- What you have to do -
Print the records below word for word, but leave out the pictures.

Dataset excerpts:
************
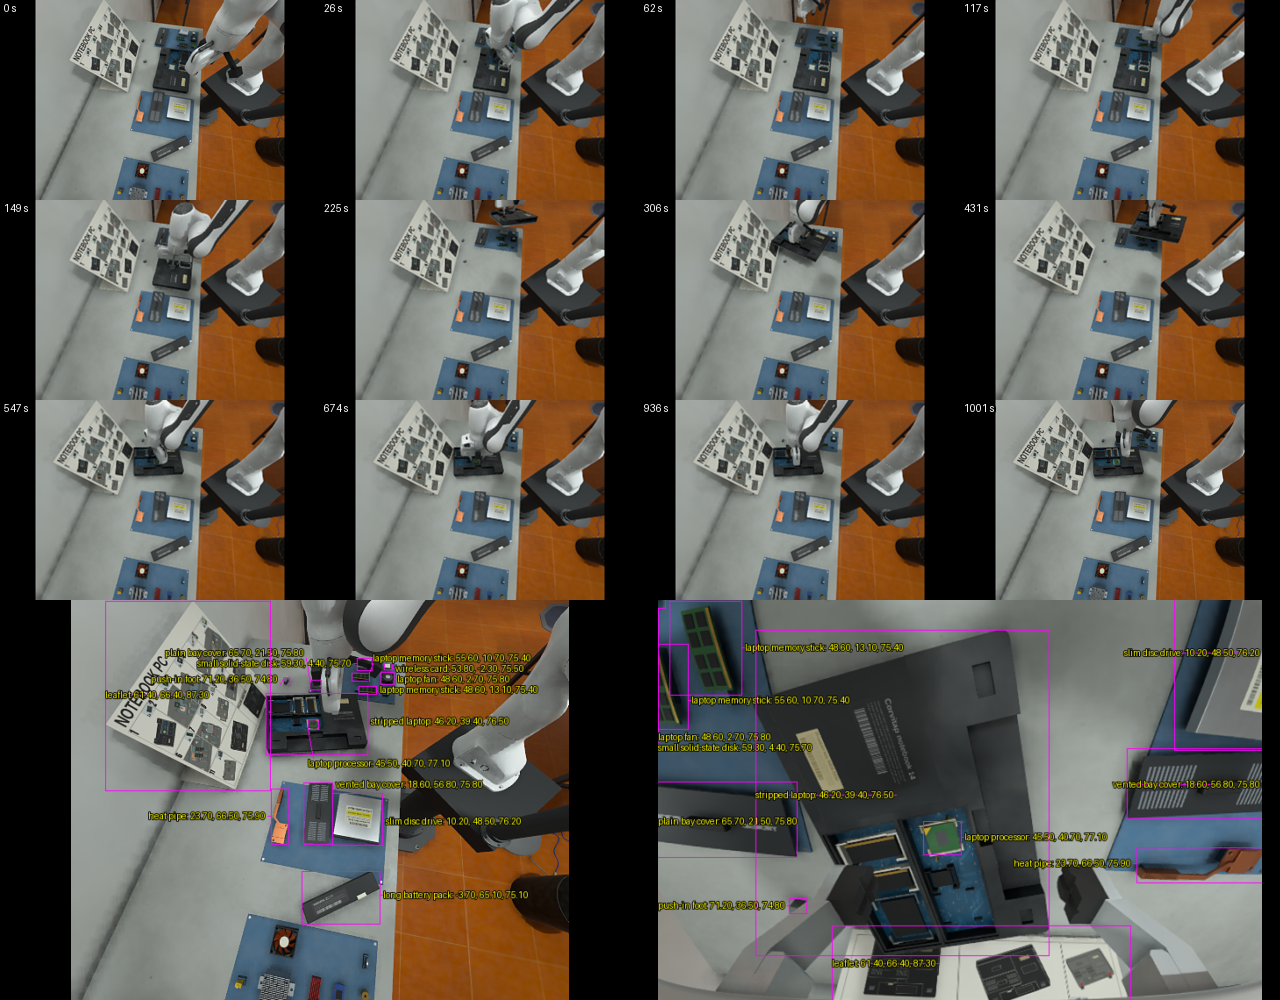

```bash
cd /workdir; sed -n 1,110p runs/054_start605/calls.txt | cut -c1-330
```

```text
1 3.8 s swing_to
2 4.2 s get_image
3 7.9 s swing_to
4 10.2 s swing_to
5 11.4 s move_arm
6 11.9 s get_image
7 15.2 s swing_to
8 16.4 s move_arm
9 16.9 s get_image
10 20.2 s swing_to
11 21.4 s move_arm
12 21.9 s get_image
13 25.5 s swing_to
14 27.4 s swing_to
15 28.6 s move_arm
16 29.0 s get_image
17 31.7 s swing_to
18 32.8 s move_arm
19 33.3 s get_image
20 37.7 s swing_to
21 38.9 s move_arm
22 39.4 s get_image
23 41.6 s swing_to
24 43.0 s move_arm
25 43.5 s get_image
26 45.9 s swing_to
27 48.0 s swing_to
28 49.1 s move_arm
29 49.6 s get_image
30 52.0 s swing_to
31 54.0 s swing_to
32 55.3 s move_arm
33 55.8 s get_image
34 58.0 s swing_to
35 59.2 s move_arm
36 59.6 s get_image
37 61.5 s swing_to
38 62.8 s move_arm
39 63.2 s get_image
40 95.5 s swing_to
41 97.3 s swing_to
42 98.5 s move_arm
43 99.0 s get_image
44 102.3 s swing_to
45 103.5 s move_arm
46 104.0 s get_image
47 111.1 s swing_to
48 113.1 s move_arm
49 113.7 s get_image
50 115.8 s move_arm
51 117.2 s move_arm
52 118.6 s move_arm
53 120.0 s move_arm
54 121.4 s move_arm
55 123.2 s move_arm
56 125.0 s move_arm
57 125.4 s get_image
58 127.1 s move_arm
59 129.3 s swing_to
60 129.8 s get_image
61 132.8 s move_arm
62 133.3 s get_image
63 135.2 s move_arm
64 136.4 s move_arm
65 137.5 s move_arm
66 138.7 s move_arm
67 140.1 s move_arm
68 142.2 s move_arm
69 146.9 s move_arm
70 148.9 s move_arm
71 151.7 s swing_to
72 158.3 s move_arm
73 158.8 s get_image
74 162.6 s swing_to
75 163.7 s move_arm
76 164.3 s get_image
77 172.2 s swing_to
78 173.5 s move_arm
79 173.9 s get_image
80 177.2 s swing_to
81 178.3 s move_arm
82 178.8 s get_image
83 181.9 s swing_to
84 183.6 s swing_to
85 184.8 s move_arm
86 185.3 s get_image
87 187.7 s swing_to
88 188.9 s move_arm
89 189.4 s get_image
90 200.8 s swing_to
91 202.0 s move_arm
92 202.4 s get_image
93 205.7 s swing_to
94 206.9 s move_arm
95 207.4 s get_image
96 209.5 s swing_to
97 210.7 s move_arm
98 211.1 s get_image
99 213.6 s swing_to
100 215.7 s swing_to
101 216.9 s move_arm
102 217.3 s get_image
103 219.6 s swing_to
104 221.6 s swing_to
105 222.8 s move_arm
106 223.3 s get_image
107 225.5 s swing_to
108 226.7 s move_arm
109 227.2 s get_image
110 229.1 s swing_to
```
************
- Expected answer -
```bash
cd /workdir; sed -n 1,110p runs/054_start605/calls.txt | cut -c1-330
```

```text
1 3.8 s swing_to
2 4.2 s get_image
3 7.9 s swing_to
4 10.2 s swing_to
5 11.4 s move_arm
6 11.9 s get_image
7 15.2 s swing_to
8 16.4 s move_arm
9 16.9 s get_image
10 20.2 s swing_to
11 21.4 s move_arm
12 21.9 s get_image
13 25.5 s swing_to
14 27.4 s swing_to
15 28.6 s move_arm
16 29.0 s get_image
17 31.7 s swing_to
18 32.8 s move_arm
19 33.3 s get_image
20 37.7 s swing_to
21 38.9 s move_arm
22 39.4 s get_image
23 41.6 s swing_to
24 43.0 s move_arm
25 43.5 s get_image
26 45.9 s swing_to
27 48.0 s swing_to
28 49.1 s move_arm
29 49.6 s get_image
30 52.0 s swing_to
31 54.0 s swing_to
32 55.3 s move_arm
33 55.8 s get_image
34 58.0 s swing_to
35 59.2 s move_arm
36 59.6 s get_image
37 61.5 s swing_to
38 62.8 s move_arm
39 63.2 s get_image
40 95.5 s swing_to
41 97.3 s swing_to
42 98.5 s move_arm
43 99.0 s get_image
44 102.3 s swing_to
45 103.5 s move_arm
46 104.0 s get_image
47 111.1 s swing_to
48 113.1 s move_arm
49 113.7 s get_image
50 115.8 s move_arm
51 117.2 s move_arm
52 118.6 s move_arm
53 120.0 s move_arm
54 121.4 s move_arm
55 123.2 s move_arm
56 125.0 s move_arm
57 125.4 s get_image
58 127.1 s move_arm
59 129.3 s swing_to
60 129.8 s get_image
61 132.8 s move_arm
62 133.3 s get_image
63 135.2 s move_arm
64 136.4 s move_arm
65 137.5 s move_arm
66 138.7 s move_arm
67 140.1 s move_arm
68 142.2 s move_arm
69 146.9 s move_arm
70 148.9 s move_arm
71 151.7 s swing_to
72 158.3 s move_arm
73 158.8 s get_image
74 162.6 s swing_to
75 163.7 s move_arm
76 164.3 s get_image
77 172.2 s swing_to
78 173.5 s move_arm
79 173.9 s get_image
80 177.2 s swing_to
81 178.3 s move_arm
82 178.8 s get_image
83 181.9 s swing_to
84 183.6 s swing_to
85 184.8 s move_arm
86 185.3 s get_image
87 187.7 s swing_to
88 188.9 s move_arm
89 189.4 s get_image
90 200.8 s swing_to
91 202.0 s move_arm
92 202.4 s get_image
93 205.7 s swing_to
94 206.9 s move_arm
95 207.4 s get_image
96 209.5 s swing_to
97 210.7 s move_arm
98 211.1 s get_image
99 213.6 s swing_to
100 215.7 s swing_to
101 216.9 s move_arm
102 217.3 s get_image
103 219.6 s swing_to
104 221.6 s swing_to
105 222.8 s move_arm
106 223.3 s get_image
107 225.5 s swing_to
108 226.7 s move_arm
109 227.2 s get_image
110 229.1 s swing_to
```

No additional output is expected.